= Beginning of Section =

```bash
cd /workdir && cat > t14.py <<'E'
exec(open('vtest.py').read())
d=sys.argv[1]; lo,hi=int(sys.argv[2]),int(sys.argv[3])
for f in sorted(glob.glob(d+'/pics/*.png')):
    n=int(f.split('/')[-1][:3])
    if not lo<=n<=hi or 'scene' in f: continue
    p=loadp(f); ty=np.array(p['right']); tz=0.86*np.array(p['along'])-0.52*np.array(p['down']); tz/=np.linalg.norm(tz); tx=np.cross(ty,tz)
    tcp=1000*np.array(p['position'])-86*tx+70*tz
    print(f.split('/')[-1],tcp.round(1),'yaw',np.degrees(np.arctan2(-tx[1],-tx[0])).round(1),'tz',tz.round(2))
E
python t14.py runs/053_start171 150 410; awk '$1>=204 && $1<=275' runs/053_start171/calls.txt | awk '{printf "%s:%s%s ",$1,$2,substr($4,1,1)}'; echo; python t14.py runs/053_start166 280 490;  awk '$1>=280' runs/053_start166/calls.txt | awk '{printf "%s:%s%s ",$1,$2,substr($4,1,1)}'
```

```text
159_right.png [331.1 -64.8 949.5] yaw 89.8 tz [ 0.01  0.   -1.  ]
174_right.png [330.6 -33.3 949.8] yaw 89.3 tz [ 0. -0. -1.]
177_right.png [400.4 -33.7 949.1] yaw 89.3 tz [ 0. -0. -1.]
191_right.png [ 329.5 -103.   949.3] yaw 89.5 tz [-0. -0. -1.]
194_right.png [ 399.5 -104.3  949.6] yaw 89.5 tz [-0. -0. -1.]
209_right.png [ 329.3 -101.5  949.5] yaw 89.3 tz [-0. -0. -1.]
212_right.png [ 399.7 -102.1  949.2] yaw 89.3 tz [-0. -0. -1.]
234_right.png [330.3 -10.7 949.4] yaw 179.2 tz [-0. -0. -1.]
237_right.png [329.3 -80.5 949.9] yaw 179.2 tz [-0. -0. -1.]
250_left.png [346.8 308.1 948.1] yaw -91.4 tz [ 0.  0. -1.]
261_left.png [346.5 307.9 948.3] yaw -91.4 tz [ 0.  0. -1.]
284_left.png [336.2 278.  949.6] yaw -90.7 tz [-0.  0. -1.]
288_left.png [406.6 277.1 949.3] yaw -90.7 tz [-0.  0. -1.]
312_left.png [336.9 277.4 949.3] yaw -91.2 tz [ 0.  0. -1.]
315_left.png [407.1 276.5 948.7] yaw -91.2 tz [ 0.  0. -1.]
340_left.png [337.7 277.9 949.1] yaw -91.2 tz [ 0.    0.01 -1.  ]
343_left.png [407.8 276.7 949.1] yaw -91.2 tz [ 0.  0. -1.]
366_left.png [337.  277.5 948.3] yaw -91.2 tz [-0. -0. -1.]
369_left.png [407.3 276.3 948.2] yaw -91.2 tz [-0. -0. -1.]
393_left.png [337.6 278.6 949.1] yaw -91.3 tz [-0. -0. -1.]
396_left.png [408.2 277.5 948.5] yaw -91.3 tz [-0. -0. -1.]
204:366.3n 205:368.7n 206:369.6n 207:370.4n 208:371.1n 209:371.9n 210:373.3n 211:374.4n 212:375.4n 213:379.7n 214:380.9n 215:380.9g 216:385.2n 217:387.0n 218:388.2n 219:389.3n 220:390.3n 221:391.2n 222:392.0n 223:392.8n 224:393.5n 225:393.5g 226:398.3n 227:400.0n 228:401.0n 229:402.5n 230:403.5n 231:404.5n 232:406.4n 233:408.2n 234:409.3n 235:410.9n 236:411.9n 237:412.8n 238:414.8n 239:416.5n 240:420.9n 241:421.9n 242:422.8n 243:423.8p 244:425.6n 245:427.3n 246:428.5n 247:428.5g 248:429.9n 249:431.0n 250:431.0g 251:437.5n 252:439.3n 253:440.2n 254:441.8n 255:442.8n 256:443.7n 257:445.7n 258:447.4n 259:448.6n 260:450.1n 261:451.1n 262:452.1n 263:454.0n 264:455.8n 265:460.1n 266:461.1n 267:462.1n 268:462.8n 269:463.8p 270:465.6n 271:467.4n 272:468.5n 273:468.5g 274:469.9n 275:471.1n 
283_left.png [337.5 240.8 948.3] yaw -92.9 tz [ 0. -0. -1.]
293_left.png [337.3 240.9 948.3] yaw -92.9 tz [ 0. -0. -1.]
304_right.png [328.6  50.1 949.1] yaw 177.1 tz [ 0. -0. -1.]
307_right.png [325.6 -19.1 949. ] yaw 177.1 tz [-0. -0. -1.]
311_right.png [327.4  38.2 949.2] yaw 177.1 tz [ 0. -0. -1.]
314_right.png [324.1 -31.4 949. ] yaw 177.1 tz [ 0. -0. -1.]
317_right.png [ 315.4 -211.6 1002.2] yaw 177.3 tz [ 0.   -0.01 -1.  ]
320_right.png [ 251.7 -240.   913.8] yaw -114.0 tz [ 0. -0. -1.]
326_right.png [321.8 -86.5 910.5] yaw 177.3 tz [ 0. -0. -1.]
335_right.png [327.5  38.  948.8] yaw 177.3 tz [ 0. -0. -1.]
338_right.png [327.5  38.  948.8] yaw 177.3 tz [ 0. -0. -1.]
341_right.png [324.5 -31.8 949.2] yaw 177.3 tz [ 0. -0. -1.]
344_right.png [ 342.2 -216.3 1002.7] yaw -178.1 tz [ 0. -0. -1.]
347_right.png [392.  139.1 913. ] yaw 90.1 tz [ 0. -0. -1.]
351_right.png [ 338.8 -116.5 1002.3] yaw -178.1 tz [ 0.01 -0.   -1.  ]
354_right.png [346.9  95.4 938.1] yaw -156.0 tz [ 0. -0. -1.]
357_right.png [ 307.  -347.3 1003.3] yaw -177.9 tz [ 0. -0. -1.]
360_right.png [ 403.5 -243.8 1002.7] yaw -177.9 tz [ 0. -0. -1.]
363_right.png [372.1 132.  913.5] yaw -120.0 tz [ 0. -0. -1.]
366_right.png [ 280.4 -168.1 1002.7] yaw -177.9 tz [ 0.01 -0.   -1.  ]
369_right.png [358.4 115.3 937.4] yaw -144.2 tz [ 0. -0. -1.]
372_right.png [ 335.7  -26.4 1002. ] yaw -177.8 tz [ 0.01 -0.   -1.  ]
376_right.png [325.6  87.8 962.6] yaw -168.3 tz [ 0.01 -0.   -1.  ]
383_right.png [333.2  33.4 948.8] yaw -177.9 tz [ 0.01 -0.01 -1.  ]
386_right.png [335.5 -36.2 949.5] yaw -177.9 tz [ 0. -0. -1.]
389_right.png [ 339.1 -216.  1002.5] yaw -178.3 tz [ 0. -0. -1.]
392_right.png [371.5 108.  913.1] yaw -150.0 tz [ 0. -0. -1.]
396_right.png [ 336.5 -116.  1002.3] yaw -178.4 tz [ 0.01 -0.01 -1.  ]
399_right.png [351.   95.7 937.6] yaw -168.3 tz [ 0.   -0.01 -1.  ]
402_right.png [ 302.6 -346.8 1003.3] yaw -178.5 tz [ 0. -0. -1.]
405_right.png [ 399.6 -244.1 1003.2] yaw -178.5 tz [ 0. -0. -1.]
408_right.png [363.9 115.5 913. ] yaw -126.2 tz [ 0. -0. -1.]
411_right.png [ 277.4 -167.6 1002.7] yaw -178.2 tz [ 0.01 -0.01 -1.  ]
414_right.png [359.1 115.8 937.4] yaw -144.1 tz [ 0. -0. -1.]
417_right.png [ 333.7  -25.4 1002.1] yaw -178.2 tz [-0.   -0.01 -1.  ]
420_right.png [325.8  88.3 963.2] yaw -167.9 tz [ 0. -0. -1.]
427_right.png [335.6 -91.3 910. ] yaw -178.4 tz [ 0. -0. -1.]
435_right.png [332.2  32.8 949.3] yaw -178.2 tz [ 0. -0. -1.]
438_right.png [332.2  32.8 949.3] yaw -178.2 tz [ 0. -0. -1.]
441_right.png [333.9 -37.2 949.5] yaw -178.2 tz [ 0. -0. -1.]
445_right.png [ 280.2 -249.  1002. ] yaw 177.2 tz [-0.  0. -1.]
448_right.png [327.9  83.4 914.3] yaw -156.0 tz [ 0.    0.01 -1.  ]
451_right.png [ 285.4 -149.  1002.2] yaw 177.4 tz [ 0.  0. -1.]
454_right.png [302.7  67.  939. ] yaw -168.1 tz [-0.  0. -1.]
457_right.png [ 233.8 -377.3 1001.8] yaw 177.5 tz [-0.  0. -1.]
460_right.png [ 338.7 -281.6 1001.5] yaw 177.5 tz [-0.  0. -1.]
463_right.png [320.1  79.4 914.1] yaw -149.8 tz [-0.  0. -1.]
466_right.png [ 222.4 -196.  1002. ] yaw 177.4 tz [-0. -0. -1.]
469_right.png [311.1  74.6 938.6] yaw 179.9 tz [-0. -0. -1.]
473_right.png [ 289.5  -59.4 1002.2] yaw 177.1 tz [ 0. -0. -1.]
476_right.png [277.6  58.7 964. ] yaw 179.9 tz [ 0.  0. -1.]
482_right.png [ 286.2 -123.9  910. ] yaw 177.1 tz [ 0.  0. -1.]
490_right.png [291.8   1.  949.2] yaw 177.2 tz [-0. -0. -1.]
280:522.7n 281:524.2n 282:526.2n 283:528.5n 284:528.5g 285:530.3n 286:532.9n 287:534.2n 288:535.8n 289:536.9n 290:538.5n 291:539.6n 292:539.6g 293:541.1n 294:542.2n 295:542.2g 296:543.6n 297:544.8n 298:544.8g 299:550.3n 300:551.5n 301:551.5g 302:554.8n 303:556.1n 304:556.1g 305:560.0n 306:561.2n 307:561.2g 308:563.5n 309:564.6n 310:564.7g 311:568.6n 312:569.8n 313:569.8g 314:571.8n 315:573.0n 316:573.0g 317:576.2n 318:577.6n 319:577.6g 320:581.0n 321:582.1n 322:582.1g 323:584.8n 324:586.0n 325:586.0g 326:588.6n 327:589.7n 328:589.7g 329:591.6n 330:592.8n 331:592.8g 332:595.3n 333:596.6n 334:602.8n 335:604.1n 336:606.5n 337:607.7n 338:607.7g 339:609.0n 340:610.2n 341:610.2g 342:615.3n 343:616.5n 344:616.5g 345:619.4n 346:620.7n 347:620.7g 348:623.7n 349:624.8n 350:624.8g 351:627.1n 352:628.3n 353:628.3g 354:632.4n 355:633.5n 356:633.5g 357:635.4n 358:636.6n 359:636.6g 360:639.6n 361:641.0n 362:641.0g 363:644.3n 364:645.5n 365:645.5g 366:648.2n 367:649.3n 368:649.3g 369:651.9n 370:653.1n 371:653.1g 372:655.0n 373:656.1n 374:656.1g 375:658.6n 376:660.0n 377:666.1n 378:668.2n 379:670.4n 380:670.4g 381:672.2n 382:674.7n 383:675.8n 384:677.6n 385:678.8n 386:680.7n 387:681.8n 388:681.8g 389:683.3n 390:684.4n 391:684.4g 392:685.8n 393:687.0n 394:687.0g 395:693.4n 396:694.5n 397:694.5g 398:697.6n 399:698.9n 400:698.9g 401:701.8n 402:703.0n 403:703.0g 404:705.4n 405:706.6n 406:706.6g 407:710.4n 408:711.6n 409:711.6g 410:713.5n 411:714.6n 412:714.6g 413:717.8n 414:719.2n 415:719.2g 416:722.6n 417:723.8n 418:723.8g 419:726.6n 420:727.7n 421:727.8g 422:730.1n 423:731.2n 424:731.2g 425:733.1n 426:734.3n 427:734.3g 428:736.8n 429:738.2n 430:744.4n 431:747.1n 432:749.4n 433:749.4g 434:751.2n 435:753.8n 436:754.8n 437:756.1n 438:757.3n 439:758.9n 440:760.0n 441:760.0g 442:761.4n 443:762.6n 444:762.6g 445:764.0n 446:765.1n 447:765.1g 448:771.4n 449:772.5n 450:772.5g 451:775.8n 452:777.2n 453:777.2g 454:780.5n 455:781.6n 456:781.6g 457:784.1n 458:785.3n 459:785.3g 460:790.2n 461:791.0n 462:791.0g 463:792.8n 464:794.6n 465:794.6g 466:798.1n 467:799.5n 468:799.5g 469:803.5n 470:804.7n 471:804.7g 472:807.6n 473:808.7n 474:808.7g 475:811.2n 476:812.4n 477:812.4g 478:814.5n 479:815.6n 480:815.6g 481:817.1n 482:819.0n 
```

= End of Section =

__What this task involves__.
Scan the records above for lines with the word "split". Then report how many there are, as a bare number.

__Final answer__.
2